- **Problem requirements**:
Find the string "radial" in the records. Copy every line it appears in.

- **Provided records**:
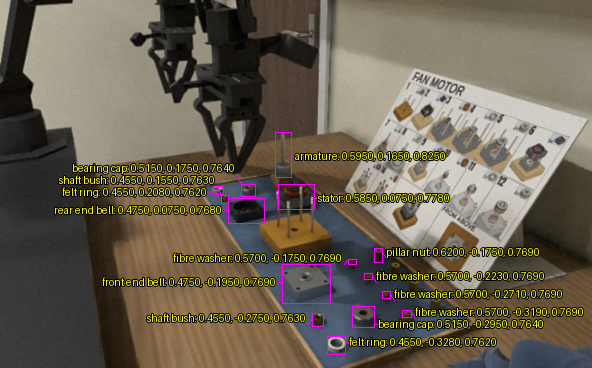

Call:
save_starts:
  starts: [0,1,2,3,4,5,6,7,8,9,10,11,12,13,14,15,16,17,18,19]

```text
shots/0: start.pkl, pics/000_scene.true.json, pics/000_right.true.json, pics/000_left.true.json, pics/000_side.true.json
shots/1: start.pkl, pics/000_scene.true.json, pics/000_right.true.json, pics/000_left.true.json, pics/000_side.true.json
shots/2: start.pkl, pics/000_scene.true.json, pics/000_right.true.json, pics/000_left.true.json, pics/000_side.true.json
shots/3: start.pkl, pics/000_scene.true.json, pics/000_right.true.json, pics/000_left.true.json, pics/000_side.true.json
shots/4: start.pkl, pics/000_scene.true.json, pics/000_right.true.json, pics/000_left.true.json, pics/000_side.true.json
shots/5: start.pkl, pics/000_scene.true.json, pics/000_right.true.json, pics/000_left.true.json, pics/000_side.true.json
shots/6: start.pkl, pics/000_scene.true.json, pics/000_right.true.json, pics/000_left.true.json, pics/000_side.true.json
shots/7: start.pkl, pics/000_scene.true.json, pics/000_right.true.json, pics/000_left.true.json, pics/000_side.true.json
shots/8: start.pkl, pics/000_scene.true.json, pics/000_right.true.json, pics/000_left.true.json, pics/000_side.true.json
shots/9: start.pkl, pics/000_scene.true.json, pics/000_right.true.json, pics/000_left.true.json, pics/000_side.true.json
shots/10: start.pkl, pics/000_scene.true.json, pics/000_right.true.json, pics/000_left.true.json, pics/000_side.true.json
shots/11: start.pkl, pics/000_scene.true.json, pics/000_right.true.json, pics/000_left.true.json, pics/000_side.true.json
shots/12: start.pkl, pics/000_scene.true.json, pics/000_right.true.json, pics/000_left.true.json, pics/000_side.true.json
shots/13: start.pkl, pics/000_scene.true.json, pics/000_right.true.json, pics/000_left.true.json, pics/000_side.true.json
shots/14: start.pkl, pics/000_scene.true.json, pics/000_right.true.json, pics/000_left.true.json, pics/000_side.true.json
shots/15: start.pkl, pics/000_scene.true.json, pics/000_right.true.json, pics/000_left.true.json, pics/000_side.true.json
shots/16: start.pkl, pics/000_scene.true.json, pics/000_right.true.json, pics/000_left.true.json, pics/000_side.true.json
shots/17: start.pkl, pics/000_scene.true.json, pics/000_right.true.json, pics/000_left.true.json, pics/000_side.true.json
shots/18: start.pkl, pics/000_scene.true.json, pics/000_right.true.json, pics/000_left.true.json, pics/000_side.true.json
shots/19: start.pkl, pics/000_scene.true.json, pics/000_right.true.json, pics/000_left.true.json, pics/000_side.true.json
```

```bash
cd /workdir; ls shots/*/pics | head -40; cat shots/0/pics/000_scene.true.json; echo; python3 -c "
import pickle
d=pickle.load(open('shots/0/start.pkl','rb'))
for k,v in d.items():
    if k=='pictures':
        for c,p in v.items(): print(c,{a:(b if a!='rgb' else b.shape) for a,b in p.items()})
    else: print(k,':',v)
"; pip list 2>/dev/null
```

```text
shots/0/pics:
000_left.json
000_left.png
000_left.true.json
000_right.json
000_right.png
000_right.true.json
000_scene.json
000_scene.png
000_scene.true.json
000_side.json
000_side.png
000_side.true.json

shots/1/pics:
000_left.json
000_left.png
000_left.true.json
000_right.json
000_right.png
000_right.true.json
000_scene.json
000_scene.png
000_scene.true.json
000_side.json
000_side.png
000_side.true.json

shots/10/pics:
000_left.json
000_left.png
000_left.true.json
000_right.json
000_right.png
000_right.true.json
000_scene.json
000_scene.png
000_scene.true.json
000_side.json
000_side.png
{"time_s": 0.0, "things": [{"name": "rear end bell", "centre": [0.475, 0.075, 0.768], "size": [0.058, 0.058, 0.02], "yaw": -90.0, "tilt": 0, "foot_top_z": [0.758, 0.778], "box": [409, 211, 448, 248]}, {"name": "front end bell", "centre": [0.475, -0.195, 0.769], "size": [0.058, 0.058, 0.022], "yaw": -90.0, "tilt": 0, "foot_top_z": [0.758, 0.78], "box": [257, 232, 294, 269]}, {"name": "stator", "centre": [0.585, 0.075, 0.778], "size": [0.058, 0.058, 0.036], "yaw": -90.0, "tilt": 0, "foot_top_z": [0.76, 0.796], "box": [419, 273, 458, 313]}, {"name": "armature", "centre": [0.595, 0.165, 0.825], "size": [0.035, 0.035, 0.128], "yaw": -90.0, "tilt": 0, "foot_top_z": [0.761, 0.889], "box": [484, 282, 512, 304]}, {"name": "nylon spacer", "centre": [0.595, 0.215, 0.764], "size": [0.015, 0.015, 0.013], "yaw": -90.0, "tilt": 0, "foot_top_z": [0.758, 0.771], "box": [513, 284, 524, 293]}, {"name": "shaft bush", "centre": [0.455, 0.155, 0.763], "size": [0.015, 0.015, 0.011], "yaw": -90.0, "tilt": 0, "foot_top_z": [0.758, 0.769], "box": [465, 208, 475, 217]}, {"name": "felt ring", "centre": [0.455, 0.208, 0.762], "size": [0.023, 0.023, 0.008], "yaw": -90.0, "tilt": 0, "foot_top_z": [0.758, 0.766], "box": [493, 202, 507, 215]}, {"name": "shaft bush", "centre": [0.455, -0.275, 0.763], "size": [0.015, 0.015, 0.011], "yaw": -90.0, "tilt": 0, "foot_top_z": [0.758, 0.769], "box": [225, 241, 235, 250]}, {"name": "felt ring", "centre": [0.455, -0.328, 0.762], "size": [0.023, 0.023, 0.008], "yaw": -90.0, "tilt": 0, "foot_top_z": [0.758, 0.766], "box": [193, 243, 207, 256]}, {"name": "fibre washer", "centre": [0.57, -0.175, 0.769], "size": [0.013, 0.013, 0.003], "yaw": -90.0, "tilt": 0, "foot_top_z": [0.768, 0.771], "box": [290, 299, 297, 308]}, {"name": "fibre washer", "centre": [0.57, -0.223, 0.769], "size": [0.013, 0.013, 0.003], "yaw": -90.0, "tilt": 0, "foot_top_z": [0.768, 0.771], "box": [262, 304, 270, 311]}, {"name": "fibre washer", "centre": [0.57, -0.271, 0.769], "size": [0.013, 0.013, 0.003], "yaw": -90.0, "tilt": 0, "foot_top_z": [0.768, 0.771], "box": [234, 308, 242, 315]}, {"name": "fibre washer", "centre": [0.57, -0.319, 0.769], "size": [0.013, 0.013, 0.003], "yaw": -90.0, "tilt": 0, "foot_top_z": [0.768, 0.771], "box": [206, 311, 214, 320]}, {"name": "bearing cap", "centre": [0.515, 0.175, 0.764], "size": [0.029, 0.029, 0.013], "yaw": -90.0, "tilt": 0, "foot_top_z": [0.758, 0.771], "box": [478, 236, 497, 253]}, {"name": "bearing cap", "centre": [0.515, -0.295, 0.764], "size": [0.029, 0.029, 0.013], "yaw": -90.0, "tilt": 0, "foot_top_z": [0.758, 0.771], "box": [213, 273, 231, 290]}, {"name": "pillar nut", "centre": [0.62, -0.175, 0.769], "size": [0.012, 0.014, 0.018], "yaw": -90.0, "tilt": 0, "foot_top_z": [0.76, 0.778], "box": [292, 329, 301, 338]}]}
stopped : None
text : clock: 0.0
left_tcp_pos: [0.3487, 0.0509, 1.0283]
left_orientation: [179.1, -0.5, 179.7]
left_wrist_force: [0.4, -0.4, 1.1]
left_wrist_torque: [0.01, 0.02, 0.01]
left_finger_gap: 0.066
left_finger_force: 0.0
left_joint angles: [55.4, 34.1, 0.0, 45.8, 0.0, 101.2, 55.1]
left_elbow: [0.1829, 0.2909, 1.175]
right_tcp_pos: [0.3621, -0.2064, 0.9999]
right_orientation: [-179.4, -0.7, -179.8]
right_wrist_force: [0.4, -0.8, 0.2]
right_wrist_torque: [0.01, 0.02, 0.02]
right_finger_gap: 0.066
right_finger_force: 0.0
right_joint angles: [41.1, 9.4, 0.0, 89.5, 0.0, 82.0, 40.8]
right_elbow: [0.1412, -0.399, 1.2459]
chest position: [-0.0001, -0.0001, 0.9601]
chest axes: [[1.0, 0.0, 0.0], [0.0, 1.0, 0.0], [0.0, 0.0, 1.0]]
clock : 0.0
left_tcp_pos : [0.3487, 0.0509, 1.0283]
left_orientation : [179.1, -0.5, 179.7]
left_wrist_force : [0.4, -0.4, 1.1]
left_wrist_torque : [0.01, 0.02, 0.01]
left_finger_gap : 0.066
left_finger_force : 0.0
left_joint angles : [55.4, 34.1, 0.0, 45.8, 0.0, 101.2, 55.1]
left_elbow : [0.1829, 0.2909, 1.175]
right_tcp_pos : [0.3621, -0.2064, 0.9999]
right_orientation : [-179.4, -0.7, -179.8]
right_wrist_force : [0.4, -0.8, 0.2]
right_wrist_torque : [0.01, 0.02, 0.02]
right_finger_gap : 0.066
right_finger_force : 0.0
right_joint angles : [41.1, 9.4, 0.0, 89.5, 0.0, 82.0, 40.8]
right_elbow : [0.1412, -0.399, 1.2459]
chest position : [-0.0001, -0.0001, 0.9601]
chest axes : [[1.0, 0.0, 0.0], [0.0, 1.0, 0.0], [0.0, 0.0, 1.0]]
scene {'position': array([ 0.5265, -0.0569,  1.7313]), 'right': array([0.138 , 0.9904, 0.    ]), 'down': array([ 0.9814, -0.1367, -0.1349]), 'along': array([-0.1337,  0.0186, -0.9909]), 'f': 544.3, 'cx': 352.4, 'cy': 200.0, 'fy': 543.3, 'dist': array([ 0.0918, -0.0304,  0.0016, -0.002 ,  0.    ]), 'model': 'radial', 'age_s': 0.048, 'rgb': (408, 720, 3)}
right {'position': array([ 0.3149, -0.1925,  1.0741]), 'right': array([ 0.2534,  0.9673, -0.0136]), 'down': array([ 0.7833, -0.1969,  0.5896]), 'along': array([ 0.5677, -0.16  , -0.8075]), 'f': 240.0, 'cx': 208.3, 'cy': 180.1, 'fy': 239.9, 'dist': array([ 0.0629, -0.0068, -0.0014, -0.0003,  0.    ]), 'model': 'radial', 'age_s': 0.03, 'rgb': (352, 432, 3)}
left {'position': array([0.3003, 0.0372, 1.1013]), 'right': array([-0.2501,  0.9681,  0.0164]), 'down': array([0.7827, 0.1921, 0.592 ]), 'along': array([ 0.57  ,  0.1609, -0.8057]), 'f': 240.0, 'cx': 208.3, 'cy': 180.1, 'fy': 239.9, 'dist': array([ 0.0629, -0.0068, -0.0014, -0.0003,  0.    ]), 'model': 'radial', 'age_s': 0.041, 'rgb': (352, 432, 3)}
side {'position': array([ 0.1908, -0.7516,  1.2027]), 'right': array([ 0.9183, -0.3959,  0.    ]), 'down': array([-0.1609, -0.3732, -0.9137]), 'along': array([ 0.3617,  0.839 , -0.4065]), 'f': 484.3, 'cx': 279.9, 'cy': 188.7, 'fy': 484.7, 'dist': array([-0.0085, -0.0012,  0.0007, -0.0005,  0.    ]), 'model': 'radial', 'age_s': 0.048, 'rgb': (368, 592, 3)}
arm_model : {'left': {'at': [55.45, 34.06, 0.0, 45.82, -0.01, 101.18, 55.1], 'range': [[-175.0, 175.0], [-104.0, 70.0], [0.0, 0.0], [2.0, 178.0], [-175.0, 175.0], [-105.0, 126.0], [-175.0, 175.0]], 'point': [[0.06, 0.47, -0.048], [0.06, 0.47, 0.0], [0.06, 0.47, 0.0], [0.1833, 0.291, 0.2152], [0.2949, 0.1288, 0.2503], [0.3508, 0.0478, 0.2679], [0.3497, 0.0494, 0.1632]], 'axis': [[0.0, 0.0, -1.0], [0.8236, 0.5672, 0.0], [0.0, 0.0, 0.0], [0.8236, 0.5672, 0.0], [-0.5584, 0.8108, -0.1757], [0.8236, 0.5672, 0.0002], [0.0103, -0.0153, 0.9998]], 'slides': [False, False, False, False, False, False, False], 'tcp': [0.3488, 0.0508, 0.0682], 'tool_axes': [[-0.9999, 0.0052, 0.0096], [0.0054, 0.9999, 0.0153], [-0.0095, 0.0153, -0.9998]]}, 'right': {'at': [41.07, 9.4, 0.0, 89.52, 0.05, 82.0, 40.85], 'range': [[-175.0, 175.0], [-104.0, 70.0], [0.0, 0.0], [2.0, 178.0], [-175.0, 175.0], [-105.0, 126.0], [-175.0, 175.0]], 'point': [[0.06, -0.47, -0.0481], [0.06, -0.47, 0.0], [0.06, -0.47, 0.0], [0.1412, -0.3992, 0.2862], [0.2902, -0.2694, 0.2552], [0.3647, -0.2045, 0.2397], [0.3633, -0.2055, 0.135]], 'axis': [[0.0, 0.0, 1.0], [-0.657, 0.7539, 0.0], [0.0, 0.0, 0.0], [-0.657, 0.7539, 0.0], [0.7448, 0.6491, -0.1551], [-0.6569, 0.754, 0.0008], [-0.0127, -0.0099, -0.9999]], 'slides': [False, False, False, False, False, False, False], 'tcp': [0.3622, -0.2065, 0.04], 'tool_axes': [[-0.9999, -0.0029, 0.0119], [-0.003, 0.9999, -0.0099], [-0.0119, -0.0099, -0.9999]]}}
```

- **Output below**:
scene {'position': array([ 0.5265, -0.0569,  1.7313]), 'right': array([0.138 , 0.9904, 0.    ]), 'down': array([ 0.9814, -0.1367, -0.1349]), 'along': array([-0.1337,  0.0186, -0.9909]), 'f': 544.3, 'cx': 352.4, 'cy': 200.0, 'fy': 543.3, 'dist': array([ 0.0918, -0.0304,  0.0016, -0.002 ,  0.    ]), 'model': 'radial', 'age_s': 0.048, 'rgb': (408, 720, 3)}
right {'position': array([ 0.3149, -0.1925,  1.0741]), 'right': array([ 0.2534,  0.9673, -0.0136]), 'down': array([ 0.7833, -0.1969,  0.5896]), 'along': array([ 0.5677, -0.16  , -0.8075]), 'f': 240.0, 'cx': 208.3, 'cy': 180.1, 'fy': 239.9, 'dist': array([ 0.0629, -0.0068, -0.0014, -0.0003,  0.    ]), 'model': 'radial', 'age_s': 0.03, 'rgb': (352, 432, 3)}
left {'position': array([0.3003, 0.0372, 1.1013]), 'right': array([-0.2501,  0.9681,  0.0164]), 'down': array([0.7827, 0.1921, 0.592 ]), 'along': array([ 0.57  ,  0.1609, -0.8057]), 'f': 240.0, 'cx': 208.3, 'cy': 180.1, 'fy': 239.9, 'dist': array([ 0.0629, -0.0068, -0.0014, -0.0003,  0.    ]), 'model': 'radial', 'age_s': 0.041, 'rgb': (352, 432, 3)}
side {'position': array([ 0.1908, -0.7516,  1.2027]), 'right': array([ 0.9183, -0.3959,  0.    ]), 'down': array([-0.1609, -0.3732, -0.9137]), 'along': array([ 0.3617,  0.839 , -0.4065]), 'f': 484.3, 'cx': 279.9, 'cy': 188.7, 'fy': 484.7, 'dist': array([-0.0085, -0.0012,  0.0007, -0.0005,  0.    ]), 'model': 'radial', 'age_s': 0.048, 'rgb': (368, 592, 3)}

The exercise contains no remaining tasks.